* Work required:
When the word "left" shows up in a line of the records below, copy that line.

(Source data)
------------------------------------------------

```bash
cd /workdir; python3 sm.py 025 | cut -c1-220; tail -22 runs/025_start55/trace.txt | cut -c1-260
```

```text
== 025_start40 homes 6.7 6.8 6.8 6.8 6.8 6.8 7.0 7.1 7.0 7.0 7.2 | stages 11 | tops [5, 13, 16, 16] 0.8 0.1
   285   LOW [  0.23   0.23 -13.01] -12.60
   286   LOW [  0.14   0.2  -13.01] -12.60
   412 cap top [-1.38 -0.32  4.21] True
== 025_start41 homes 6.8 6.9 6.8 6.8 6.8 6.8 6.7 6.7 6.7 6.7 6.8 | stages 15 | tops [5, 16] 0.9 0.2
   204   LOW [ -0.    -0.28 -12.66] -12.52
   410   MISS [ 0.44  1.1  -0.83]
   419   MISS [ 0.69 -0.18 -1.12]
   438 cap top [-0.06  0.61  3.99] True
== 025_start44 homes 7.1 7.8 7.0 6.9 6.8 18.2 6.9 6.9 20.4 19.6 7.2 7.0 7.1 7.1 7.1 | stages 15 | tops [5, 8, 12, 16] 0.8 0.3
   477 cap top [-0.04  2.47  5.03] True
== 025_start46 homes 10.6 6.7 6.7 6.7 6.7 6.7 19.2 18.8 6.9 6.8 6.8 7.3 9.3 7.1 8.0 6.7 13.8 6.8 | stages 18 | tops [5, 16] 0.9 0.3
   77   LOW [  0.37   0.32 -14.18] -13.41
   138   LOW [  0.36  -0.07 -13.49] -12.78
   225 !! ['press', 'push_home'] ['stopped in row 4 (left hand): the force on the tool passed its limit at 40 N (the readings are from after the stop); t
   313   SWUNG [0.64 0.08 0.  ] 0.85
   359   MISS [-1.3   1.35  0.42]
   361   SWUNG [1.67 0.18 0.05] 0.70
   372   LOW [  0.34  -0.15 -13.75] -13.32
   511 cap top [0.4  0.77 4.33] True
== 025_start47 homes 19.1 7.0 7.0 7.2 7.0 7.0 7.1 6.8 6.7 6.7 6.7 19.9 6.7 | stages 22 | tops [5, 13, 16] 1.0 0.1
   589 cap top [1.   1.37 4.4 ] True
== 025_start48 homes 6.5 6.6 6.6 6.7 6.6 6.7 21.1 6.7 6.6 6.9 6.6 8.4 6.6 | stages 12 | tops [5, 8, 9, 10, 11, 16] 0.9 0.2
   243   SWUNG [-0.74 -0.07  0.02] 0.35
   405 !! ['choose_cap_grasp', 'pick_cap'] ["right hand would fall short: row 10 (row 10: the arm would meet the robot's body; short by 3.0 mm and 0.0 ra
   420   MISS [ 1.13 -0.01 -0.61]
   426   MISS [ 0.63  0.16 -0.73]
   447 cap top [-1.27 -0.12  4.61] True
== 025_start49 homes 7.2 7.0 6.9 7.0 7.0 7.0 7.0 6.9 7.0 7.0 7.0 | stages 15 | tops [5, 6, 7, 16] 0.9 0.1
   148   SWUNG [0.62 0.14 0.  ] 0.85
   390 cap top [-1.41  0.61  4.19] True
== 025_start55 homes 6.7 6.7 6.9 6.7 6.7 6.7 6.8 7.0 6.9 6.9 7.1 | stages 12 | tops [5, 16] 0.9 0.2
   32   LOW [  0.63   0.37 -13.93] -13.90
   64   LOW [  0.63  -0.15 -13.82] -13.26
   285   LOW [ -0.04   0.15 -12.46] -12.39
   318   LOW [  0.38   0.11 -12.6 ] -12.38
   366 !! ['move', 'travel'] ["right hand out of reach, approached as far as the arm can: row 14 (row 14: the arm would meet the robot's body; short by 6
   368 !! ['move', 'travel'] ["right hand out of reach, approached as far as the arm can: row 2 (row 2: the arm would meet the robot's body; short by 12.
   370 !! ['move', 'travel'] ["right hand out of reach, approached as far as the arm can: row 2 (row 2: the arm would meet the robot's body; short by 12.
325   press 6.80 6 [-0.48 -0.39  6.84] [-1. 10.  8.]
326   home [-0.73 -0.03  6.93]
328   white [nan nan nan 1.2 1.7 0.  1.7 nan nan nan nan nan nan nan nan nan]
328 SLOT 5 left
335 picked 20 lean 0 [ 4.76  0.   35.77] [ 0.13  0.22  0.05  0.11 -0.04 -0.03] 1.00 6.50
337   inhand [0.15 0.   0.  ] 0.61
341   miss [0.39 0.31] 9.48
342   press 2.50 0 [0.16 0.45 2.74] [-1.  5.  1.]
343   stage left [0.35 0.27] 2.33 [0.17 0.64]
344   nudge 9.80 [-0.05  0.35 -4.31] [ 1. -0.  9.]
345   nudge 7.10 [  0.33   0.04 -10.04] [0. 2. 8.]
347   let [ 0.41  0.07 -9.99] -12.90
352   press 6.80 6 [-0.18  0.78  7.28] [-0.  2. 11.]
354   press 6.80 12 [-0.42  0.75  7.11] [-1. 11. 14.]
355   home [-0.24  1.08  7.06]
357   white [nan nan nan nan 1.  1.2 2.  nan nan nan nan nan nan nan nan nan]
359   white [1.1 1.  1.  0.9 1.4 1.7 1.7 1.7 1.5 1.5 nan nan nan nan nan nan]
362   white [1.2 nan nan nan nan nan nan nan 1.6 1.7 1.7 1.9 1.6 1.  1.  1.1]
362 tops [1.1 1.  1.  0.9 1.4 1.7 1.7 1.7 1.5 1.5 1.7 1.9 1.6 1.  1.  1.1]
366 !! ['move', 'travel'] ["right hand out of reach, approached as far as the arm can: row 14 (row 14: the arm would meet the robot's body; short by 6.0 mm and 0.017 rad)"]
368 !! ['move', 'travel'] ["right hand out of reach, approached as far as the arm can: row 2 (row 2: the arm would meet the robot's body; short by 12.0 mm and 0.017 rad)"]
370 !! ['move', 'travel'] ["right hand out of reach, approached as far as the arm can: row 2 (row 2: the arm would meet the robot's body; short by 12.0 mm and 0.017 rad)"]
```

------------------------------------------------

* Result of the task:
   225 !! ['press', 'push_home'] ['stopped in row 4 (left hand): the force on the tool passed its limit at 40 N (the readings are from after the stop); t
328 SLOT 5 left
343   stage left [0.35 0.27] 2.33 [0.17 0.64]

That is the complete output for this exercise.